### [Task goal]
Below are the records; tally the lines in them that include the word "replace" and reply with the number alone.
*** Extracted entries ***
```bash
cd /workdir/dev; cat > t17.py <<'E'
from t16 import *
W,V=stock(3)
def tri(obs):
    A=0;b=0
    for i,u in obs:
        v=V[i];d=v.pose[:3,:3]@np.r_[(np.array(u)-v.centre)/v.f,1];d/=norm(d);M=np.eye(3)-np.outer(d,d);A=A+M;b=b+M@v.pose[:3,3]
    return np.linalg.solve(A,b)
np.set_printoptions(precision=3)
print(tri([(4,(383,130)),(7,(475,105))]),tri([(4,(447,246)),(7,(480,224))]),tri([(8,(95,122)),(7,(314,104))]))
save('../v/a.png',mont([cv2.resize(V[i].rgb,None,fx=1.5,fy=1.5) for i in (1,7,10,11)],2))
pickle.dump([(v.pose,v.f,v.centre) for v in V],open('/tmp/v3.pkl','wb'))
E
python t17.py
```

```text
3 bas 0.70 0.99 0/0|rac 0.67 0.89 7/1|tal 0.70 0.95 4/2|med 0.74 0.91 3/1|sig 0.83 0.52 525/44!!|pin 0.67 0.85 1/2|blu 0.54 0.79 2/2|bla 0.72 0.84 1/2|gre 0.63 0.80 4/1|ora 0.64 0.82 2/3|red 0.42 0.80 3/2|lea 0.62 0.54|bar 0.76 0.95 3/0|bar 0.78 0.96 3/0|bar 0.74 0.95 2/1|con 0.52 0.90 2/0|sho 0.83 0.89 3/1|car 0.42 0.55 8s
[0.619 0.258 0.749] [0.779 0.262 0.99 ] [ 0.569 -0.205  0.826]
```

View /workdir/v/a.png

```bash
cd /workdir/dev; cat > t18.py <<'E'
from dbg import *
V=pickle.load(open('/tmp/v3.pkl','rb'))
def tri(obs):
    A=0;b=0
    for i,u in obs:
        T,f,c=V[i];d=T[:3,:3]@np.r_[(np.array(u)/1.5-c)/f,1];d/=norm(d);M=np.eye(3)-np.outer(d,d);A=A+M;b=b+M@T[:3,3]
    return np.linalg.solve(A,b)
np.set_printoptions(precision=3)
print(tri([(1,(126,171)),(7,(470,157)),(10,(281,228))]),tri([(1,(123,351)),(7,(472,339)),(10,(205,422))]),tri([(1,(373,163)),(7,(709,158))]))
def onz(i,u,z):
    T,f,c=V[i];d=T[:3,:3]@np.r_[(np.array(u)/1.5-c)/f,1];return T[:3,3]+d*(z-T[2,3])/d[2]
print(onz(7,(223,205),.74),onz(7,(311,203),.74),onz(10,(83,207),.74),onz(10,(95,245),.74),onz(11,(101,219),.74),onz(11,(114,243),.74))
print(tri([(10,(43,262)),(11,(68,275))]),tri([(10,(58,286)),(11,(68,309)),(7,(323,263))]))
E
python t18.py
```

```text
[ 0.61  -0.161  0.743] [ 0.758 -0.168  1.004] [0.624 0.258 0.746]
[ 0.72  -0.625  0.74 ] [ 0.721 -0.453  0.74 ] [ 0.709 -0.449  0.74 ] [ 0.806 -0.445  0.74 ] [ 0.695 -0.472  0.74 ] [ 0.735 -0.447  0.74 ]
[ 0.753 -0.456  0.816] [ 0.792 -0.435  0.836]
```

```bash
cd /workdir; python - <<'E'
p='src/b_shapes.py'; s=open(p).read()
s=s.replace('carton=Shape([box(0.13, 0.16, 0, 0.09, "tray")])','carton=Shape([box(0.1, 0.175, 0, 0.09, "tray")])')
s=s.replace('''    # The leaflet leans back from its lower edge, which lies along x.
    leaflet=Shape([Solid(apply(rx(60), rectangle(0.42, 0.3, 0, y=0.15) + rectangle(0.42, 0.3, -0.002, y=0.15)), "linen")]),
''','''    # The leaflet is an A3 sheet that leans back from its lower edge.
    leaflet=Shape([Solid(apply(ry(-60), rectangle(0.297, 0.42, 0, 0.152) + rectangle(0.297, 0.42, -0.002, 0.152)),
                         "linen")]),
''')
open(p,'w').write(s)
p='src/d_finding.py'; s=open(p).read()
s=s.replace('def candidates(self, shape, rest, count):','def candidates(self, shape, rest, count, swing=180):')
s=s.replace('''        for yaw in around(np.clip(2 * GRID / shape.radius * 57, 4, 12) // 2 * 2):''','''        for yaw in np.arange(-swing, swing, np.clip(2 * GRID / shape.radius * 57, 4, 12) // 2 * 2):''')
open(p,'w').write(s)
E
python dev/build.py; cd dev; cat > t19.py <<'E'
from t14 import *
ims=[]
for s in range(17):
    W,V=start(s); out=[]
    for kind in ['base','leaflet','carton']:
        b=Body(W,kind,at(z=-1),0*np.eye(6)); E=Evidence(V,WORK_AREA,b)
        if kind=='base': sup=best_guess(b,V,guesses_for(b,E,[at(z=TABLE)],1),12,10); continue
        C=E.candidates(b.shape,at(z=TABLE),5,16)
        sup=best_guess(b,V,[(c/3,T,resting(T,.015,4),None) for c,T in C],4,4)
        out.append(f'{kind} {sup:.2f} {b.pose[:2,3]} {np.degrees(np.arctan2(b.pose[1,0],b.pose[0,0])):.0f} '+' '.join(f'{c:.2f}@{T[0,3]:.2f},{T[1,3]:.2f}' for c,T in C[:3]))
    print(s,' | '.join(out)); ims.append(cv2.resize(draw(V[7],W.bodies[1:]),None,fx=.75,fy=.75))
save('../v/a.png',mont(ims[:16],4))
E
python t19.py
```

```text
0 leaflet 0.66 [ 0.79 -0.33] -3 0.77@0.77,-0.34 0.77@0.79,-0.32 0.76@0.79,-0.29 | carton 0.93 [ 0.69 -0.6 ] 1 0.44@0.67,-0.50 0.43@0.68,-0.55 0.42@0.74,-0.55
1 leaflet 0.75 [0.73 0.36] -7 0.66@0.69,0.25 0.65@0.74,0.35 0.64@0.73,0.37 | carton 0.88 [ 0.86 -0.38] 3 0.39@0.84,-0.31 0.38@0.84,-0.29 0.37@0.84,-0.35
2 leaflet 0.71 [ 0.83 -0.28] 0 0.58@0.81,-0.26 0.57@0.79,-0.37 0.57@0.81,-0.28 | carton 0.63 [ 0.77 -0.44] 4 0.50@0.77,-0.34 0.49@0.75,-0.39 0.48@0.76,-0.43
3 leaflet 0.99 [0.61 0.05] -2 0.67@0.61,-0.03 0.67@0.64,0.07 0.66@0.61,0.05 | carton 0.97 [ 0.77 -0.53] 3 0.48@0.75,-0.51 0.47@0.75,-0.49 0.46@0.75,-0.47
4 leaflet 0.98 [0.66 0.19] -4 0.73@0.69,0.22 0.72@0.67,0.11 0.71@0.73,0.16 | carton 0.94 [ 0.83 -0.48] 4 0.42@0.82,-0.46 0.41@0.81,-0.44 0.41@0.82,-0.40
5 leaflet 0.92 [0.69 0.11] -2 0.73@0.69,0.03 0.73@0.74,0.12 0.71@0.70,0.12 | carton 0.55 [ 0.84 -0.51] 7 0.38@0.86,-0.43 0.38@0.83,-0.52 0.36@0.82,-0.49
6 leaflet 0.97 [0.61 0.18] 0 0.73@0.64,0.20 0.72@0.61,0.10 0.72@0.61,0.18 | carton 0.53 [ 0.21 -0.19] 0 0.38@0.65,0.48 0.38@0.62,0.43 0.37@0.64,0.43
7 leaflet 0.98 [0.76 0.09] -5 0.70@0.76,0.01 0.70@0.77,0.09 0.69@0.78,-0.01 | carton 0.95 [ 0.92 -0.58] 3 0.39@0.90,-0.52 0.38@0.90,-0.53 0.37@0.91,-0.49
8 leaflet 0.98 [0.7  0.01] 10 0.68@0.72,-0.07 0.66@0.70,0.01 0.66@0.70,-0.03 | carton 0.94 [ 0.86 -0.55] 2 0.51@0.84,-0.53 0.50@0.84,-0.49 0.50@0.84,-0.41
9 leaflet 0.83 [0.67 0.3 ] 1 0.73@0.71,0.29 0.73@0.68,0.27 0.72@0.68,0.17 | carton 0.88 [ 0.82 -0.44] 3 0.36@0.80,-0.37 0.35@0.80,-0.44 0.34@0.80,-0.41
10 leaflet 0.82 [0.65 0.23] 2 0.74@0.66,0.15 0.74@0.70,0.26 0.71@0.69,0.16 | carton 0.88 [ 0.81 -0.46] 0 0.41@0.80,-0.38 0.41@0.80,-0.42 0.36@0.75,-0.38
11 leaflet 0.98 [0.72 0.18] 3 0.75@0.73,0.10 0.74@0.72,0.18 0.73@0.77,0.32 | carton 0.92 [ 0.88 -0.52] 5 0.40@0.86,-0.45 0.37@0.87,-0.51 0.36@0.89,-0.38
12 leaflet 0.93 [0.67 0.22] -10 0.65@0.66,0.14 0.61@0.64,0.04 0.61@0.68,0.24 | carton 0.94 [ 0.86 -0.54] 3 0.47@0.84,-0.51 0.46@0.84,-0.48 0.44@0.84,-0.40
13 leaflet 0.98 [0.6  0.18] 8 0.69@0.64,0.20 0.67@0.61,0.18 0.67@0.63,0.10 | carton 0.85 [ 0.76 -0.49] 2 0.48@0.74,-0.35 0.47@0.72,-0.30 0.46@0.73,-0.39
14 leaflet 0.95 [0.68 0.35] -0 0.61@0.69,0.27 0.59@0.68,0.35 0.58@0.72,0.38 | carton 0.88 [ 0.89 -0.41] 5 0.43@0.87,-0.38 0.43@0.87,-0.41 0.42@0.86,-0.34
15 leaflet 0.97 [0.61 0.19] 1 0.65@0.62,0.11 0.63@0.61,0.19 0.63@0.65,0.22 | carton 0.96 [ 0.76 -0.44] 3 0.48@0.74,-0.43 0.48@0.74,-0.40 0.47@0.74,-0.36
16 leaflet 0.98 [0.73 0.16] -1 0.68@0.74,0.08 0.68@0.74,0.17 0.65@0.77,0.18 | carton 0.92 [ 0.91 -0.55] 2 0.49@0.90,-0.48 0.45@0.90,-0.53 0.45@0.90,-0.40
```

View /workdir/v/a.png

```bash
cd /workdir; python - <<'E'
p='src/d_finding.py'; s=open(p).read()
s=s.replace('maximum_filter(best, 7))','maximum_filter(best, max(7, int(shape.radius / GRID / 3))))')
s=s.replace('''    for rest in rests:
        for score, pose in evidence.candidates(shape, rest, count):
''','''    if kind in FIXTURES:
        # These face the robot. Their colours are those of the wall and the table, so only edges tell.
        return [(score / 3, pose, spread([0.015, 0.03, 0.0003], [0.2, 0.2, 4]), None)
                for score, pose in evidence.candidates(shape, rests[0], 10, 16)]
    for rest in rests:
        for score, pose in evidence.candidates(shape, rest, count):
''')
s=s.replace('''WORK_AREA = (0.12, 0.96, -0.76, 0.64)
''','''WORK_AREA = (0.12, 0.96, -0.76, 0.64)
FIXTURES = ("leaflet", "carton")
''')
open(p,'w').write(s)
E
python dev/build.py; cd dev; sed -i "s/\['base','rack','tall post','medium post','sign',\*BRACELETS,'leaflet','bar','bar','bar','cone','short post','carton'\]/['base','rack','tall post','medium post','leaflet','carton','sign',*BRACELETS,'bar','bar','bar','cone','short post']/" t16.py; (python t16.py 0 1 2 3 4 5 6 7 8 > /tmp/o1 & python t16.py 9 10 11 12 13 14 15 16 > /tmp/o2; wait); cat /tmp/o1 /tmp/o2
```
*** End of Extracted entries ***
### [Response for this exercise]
7